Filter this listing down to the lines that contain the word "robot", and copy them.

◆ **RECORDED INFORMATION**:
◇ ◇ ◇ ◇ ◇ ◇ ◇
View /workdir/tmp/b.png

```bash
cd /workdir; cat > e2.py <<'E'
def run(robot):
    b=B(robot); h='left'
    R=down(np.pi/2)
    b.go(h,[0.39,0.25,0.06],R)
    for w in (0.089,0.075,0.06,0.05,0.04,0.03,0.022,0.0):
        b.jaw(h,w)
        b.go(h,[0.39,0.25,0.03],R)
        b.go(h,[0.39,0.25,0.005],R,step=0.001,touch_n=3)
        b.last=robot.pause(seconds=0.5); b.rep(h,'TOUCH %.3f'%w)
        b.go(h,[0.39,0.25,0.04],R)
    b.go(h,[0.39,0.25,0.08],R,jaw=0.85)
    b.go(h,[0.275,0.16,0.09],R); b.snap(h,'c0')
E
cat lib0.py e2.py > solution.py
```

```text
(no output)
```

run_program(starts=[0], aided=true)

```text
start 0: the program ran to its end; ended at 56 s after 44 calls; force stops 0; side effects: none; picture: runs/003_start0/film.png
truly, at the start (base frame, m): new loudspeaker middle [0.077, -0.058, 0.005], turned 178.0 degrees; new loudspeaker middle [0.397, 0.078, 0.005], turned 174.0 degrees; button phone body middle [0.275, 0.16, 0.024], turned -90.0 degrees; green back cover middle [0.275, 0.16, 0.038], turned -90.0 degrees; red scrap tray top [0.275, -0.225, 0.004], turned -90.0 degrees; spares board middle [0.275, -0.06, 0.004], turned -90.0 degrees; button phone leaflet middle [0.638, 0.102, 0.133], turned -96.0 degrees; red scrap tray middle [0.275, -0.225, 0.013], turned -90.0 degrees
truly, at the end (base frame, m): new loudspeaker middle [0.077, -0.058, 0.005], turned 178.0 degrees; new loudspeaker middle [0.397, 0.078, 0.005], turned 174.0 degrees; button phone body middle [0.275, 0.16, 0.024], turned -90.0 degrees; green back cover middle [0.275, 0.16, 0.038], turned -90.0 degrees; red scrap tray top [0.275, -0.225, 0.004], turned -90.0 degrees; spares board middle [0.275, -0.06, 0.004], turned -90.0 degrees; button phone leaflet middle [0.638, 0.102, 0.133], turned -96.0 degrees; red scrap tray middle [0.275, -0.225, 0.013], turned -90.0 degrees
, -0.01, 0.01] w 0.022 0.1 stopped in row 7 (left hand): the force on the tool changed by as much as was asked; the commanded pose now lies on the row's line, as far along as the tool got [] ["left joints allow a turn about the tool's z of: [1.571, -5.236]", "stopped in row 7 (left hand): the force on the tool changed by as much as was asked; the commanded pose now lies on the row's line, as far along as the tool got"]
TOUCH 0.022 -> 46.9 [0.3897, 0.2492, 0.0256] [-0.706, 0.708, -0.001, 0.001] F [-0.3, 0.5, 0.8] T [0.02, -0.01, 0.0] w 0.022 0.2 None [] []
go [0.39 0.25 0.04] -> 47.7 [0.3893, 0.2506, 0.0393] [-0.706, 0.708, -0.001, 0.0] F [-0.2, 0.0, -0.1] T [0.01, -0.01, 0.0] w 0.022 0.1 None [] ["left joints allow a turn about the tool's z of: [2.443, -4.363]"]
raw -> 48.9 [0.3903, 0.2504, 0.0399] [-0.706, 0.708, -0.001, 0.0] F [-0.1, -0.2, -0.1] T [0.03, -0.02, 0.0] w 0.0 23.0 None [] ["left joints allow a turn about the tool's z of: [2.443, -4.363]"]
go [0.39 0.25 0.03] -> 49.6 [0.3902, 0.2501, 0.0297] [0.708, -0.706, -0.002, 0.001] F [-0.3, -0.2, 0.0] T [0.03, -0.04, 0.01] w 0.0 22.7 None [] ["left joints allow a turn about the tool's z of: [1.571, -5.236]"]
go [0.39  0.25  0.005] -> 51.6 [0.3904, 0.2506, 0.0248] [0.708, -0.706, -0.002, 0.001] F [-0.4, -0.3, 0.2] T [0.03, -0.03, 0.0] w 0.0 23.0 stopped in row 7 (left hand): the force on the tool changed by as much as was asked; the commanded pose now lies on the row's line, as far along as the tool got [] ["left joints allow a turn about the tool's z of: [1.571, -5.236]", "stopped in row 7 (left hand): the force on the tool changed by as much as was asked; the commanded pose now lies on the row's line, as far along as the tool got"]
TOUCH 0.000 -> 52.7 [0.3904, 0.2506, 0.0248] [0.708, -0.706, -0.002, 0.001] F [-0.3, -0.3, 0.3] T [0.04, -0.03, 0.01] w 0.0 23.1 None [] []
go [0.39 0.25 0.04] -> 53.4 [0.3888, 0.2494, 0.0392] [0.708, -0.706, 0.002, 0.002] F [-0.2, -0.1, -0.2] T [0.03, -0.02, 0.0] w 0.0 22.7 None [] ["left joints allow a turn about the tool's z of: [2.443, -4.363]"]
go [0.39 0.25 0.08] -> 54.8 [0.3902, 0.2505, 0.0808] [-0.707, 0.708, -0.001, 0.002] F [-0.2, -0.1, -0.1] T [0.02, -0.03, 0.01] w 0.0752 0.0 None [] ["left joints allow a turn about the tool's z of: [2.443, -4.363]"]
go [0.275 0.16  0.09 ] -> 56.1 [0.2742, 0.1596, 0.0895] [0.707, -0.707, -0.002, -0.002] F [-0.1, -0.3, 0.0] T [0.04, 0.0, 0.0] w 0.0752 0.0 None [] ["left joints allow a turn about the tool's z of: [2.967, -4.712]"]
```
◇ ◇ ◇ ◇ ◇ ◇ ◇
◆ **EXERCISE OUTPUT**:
def run(robot):
    b=B(robot); h='left'
        b.last=robot.pause(seconds=0.5); b.rep(h,'TOUCH %.3f'%w)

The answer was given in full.